Stochastic approximation

Stochastic approximation methods are a family of iterative methods typically used for root-finding problems or for optimization problems. The recursive update rules of stochastic approximation methods can be used, among other things, for solving linear systems when the collected data is corrupted by noise, or for approximating extreme values of functions which cannot be computed directly, but only estimated via noisy observations.

In a nutshell, stochastic approximation algorithms deal with a function of the form ${\textstyle f(\theta )=\operatorname {E} _{\xi }[F(\theta ,\xi )]}$ which is the expected value of a function depending on a random variable ${\textstyle \xi }$. The goal is to recover properties of such a function ${\textstyle f}$ without evaluating it directly. Instead, stochastic approximation algorithms use random samples of ${\textstyle F(\theta ,\xi )}$ to efficiently approximate properties of ${\textstyle f}$ such as zeros or extrema.

Recently, stochastic approximations have found extensive applications in the fields of statistics and machine learning, especially in settings with big data. These applications range from stochastic optimization methods and algorithms, to online forms of the EM algorithm, reinforcement learning via temporal differences, and deep learning, and others.
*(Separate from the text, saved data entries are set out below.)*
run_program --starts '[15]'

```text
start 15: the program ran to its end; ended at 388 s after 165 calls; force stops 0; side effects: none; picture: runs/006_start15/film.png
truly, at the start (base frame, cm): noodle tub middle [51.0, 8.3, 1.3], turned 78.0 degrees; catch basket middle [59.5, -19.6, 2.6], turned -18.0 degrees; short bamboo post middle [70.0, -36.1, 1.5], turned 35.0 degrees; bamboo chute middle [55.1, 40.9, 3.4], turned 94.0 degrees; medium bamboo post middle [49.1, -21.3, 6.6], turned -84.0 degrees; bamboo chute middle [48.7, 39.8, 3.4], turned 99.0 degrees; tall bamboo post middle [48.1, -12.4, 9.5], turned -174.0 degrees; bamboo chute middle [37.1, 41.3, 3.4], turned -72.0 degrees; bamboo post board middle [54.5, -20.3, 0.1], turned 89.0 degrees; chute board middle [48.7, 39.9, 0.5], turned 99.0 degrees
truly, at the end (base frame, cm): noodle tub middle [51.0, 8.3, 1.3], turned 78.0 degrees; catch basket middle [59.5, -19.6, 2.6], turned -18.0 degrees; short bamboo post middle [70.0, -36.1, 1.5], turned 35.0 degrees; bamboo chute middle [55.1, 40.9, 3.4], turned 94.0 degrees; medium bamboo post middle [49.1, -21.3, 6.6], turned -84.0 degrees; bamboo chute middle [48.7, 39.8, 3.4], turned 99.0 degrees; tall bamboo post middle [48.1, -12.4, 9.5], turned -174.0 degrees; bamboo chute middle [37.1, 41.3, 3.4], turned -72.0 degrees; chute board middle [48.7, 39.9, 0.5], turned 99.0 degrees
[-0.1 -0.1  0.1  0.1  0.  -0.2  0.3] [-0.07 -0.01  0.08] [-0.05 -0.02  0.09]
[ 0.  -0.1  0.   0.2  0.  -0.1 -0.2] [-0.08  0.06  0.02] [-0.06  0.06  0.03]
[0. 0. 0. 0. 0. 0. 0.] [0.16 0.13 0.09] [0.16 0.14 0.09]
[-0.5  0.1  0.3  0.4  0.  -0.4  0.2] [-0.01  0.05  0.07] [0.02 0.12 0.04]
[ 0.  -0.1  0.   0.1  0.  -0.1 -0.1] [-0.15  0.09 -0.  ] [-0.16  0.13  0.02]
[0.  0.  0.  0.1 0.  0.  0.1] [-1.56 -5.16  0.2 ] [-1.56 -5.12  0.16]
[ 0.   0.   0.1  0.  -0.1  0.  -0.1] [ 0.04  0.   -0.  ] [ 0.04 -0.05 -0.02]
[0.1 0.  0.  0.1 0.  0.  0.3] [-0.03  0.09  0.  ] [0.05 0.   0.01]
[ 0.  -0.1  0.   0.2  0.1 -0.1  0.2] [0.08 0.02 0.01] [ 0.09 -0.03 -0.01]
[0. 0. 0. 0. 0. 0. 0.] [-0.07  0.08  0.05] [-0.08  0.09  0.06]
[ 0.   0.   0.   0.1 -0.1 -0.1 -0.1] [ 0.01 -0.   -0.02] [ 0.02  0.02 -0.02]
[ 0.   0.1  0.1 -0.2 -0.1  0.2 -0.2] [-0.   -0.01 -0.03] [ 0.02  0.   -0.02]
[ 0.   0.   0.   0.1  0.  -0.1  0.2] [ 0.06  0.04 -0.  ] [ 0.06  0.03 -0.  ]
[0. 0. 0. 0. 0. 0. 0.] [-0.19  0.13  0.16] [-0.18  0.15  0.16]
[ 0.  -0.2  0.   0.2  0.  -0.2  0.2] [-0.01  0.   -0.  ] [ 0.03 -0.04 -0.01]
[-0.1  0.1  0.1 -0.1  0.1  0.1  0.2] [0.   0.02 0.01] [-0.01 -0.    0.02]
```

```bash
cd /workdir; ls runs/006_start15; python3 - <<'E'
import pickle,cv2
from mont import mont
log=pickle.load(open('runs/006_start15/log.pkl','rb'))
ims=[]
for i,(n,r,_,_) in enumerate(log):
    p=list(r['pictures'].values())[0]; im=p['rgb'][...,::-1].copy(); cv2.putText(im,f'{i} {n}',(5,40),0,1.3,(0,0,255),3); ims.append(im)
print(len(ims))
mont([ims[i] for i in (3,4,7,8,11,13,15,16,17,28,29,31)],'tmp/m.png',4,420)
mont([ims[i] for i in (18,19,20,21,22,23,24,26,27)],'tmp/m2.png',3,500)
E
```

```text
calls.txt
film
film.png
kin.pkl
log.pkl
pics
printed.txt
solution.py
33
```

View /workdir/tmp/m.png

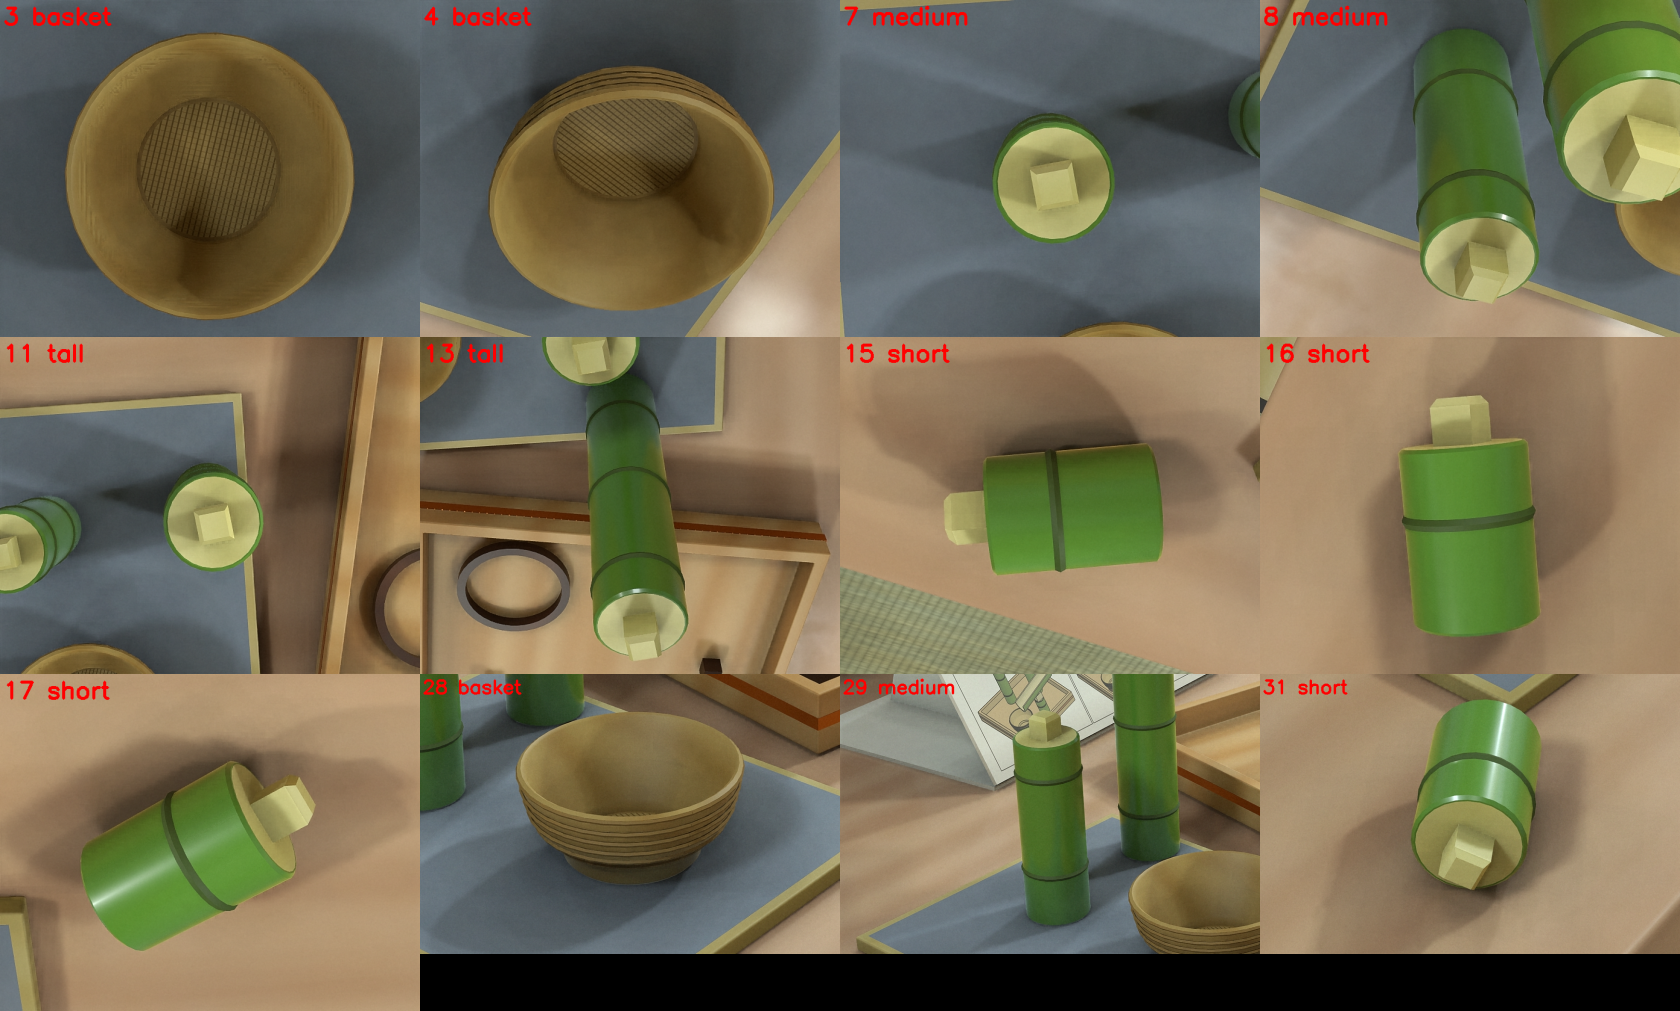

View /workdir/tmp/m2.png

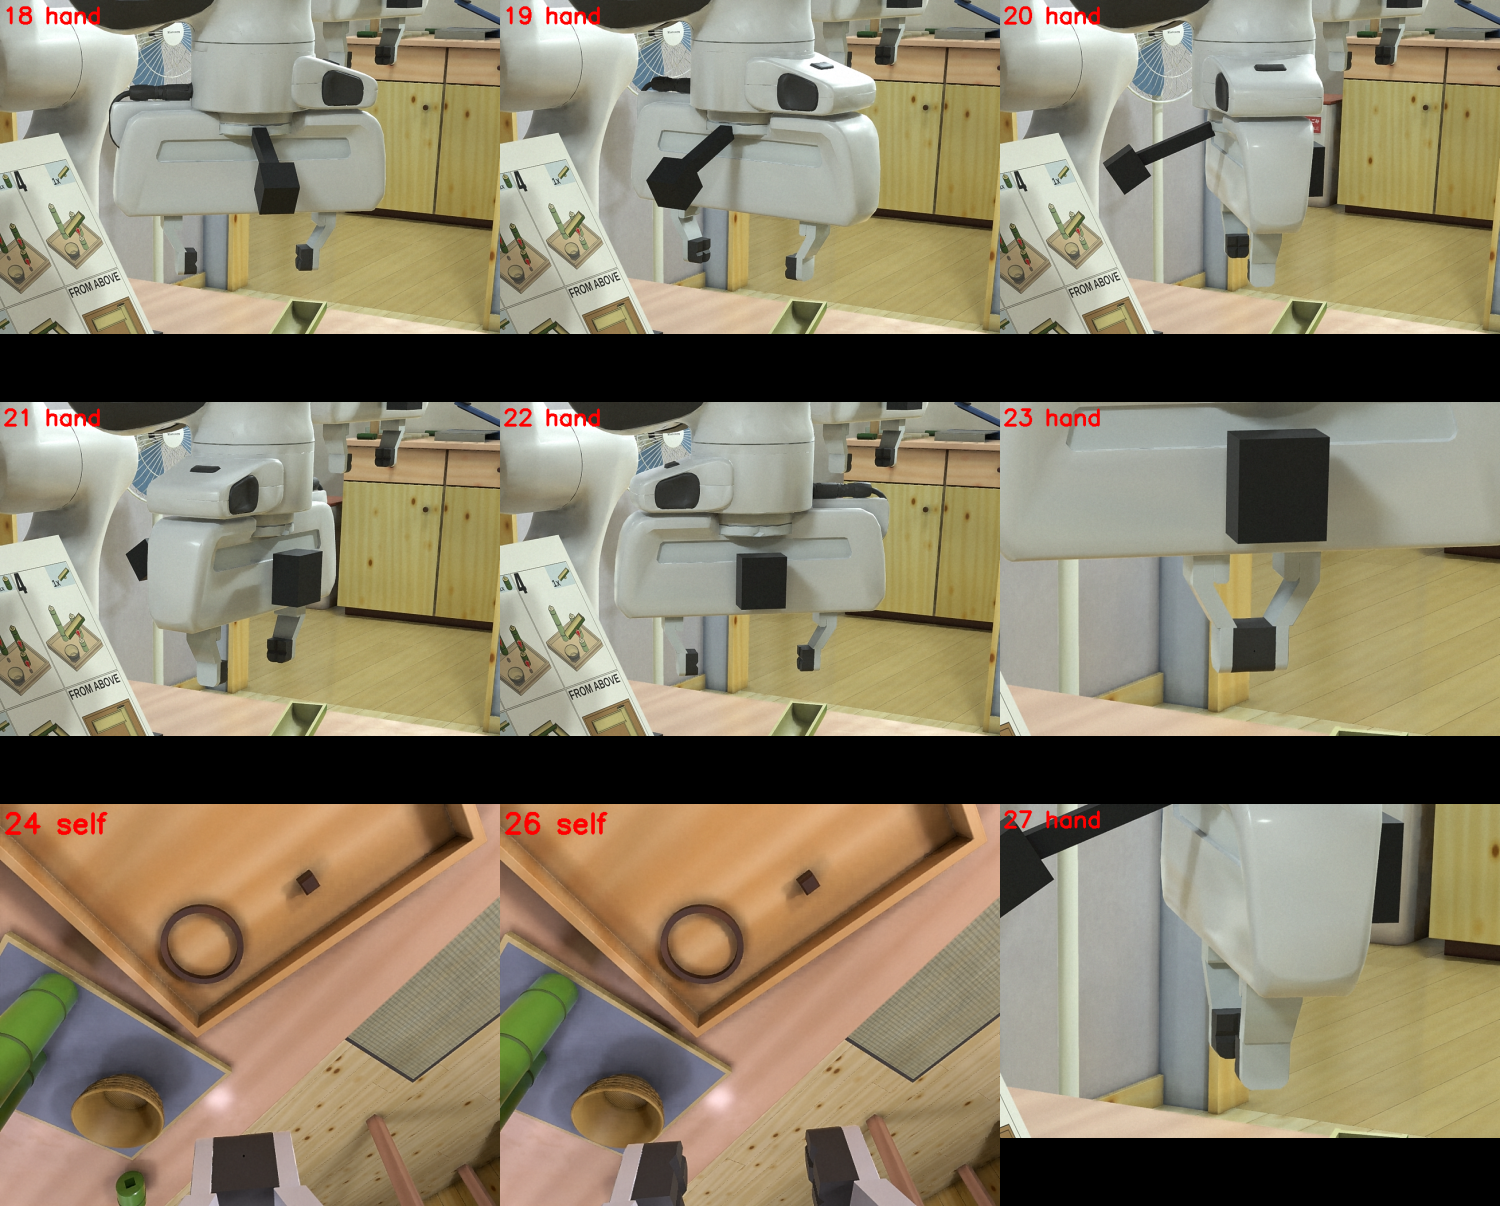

Stochastic approximation algorithms have also been used in the social sciences to describe collective dynamics: fictitious play in learning theory and consensus algorithms can be studied using their theory.

The earliest, and prototypical, algorithms of this kind are the Robbins–Monro and Kiefer–Wolfowitz algorithms introduced respectively in 1951 and 1952.

The Robbins–Monro algorithm, introduced in 1951 by Herbert Robbins and Sutton Monro, presented a methodology for solving a root finding problem, where the function is represented as an expected value. Assume that we have a function ${\textstyle M(\theta )}$, and a constant ${\textstyle \alpha }$, such that the equation ${\textstyle M(\theta )=\alpha }$ has a unique root at ${\textstyle \theta ^{*}.}$ It is assumed that while we cannot directly observe the function ${\textstyle M(\theta ),}$ we can instead obtain measurements of the random variable ${\textstyle N(\theta )}$ where ${\textstyle \operatorname {E} [N(\theta )]=M(\theta )}$. The structure of the algorithm is to then generate iterates of the form:

$${\displaystyle \theta _{n+1}=\theta _{n}-a_{n}(N(\theta _{n})-\alpha )}$$

Here, ${\displaystyle a_{1},a_{2},\dots }$ is a sequence of positive step sizes. Robbins and Monro proved^{, Theorem 2} that ${\displaystyle \theta _{n}}$ converges in ${\displaystyle L^{2}}$ (and hence also in probability) to ${\displaystyle \theta ^{*}}$, and Blum later proved the convergence is actually with probability one, provided that:

$${\displaystyle \qquad \sum _{n=0}^{\infty }a_{n}=\infty \quad {\mbox{ and }}\quad \sum _{n=0}^{\infty }a_{n}^{2}<\infty \quad }$$ A particular sequence of steps which satisfy these conditions, and was suggested by Robbins–Monro, have the form: ${\textstyle a_{n}=a/n}$, for ${\textstyle a>0}$. Other series, such as ${\displaystyle a_{n}={\frac {1}{n\ln n}},{\frac {1}{n\ln n\ln \ln n}},\dots }$ are possible but in order to average out the noise in ${\textstyle N(\theta )}$, the above condition must be met.